As shooting editor of Outdoor Life magazine for over a quarter century, Jim Carmichel’s life is utterly absorbed with-and dedicated to-the use, study and development of sporting firearms. From early childhood memories of crawling under a bed to stare-for hours-at the pistol hidden under the springs, to ownership of a comprehensive firearms test facility, Carmichel’s attentions seldom stray from the field of firearms.
“If I live for five-hundred years, there won’t be enough time for all the shooting and hunting I have planned,” Carmichel admits.
Nominations for the award are garnered from all corners of the shooting sports industry. Carmichel was unanimously selected as this year’s recipient by a panel representing NSSF, POMA and the Gresham family.
Nominees and recipients of the POMA/NSSF Grits Gresham Shooting Sports Communicator Award are not required to be affiliated with any communicators or industry organization. All shooting sports industry professionals are encouraged to make nominations for the award.
About Jim Carmichel
Shooting Editor of OUTDOOR LIFE Magazine for over a quarter century, Jim Carmichel’s life is utterly absorbed with-and dedicated to-the use, study and development of sporting firearms. From early childhood memories of crawling under a bed to stare-for hours-at the pistol hidden under the springs, to ownership of a comprehensive firearms test facility, Carmichel’s attentions seldom stray from the field of firearms. “If I live for five-hundred years,” Carmichel admits, “there won’t be enough time for all the shooting and hunting I have planned.”
Even in his early teens, Carmichel learned to reload ammunition, was building his own guns and even designed a high performance-hunting cartridge. He paid his way through college making richly carved and inlaid reproductions of “Kentucky” style long rifles and earned four letters on the varsity rifle team, Captaining the team for two years.
During the 1960’s young Carmichel began writing about guns and shooting on a part-time basis but there was soon such a demand for his writings, especially on the technical and do-it-yourself aspects of firearms, that he became a full-time writer and was named Shooting Editor of OUTDOOR LIFE in 1971.

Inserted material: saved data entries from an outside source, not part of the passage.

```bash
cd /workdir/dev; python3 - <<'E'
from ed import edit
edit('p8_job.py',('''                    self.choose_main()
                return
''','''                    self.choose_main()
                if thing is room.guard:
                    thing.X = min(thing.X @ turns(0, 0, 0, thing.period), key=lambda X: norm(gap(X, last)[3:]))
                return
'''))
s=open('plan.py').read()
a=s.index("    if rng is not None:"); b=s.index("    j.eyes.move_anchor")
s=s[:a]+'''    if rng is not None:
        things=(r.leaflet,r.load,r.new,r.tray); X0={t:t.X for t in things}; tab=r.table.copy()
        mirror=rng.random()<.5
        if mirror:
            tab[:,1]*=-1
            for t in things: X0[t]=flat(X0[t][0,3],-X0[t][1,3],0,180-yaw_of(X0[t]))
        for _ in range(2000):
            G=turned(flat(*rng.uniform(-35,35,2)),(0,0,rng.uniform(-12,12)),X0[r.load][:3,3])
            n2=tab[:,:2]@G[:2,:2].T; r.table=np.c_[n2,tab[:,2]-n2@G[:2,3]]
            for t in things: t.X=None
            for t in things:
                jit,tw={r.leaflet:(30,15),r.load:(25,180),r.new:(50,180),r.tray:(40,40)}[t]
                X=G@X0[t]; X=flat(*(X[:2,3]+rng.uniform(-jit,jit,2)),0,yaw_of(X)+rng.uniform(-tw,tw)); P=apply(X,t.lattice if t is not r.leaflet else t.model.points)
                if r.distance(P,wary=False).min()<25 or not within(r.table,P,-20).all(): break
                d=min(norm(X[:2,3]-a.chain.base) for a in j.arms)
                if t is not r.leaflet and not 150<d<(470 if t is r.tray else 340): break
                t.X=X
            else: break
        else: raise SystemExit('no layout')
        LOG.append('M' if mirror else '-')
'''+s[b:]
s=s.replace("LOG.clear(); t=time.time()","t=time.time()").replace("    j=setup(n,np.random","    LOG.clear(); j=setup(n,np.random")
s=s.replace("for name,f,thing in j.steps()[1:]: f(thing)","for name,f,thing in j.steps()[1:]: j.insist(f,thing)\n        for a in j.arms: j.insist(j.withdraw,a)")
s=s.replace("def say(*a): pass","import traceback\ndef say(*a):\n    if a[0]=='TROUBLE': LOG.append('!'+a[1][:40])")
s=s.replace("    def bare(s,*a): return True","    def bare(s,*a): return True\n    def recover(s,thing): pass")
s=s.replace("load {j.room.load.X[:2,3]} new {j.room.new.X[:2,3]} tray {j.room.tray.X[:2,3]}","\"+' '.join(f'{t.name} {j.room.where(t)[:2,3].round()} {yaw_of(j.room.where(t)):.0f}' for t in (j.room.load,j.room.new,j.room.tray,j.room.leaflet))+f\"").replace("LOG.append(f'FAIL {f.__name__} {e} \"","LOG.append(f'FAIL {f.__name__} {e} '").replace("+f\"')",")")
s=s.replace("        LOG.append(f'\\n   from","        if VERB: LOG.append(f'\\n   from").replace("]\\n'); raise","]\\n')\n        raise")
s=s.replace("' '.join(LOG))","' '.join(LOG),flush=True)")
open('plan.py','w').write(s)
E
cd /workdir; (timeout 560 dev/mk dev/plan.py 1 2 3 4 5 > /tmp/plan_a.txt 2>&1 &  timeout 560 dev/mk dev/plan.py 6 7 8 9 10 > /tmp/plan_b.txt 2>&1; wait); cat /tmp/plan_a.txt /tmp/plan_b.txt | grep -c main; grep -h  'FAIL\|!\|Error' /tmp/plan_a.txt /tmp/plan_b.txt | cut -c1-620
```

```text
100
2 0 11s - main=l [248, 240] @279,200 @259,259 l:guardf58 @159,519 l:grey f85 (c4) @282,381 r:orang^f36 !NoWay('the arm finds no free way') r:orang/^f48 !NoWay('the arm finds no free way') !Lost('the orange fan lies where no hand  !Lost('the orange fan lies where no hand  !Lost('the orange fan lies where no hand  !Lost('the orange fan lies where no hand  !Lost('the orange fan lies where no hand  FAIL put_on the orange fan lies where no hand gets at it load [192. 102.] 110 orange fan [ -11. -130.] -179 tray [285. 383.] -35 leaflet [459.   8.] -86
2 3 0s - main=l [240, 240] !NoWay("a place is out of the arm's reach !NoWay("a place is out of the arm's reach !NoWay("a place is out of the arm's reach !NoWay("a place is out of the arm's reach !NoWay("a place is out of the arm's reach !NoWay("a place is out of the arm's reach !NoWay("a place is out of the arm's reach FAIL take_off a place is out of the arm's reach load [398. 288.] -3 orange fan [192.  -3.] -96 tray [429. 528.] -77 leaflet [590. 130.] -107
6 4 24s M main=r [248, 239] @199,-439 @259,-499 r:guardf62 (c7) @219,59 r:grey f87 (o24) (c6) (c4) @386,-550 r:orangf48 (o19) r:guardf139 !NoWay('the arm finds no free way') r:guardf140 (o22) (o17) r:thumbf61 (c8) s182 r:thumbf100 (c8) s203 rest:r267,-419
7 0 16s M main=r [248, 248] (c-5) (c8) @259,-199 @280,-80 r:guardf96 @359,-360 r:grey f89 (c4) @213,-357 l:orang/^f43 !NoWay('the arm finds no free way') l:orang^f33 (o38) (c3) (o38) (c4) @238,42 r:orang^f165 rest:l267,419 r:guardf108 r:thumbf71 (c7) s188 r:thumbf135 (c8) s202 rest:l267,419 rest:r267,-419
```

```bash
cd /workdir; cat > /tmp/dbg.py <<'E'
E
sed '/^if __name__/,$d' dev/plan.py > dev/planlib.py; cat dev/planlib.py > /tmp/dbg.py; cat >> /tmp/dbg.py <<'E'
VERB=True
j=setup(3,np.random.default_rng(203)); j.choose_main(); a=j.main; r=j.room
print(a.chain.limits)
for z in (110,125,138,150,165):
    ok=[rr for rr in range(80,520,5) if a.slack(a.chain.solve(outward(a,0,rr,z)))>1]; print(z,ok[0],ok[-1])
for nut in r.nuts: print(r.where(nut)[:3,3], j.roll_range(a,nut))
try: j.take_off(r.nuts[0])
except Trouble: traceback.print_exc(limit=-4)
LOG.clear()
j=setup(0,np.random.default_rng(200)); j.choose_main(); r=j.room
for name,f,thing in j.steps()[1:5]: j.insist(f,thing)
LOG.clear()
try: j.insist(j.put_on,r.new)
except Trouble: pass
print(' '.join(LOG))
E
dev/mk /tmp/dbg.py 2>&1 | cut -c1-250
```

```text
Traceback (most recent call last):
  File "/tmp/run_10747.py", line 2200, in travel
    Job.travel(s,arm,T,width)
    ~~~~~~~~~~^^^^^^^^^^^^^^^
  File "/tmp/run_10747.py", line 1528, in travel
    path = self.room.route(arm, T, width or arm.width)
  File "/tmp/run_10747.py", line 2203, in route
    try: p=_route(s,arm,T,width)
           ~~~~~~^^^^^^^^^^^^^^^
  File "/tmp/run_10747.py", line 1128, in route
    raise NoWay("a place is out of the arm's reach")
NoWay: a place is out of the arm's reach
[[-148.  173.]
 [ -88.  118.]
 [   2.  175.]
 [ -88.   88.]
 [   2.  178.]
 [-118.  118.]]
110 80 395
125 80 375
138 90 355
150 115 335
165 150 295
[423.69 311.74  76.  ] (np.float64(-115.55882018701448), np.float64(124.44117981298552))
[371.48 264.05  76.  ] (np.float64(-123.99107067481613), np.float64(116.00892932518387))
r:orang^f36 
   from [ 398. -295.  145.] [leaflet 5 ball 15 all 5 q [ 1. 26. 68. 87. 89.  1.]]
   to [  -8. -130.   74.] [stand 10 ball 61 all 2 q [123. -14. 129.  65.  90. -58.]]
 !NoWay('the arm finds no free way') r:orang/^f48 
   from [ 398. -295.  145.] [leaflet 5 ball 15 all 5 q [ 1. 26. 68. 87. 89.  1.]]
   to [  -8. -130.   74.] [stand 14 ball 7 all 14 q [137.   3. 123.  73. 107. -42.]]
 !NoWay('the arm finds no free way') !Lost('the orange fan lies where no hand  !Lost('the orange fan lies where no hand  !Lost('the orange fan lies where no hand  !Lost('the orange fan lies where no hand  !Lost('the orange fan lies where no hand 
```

Now in its 110th year of publication, OUTDOOR LIFE is read by many thousands of outdoorsmen monthly, making Carmichel one of the most followed firearms spokesmen of all time. He has hunted on six continents in over twenty countries, including 29 African safaris. He also maintains an active competitive shooting schedule and has won awards in small-bore and big-bore rifle, silhouette, skeet and benchrest, most recently winning the Two Gun Championship at the 2007 National Benchrest Championships.
In 1998 Carmichel was the first recipient of The Jack Slack Award for journalistic excellence, a two-time winner of the Anschutz Gun Writers Award, and in 1980 named Winchester’s Outdoorsman of the Year.
In addition to his duties at OUTDOOR LIFE, Carmichel served twelve years as a member of the NRA Board of Directors, has authored five books: The Modern Rifle, The Compleat Just Jim, Do-It-Yourself Gunsmithing, The Woman’s Guide to Handguns and Jim Carmichel’s Book of the Rifle, and also co-authored other books. Carmichel’s successful cartridge designs include the .22, 6mm and 6.5 Cheetas, the 6mm CBR, .260 Bobcat, 6.5 Leopard, and 6.5 Panther, which was commercially adopted as the .260 Remington.
Jim Carmichel and his wife Linda, a university professor who is also a shooting champion, make their home in the scenic mountains of East Tennessee, only a short stroll from their shooting range.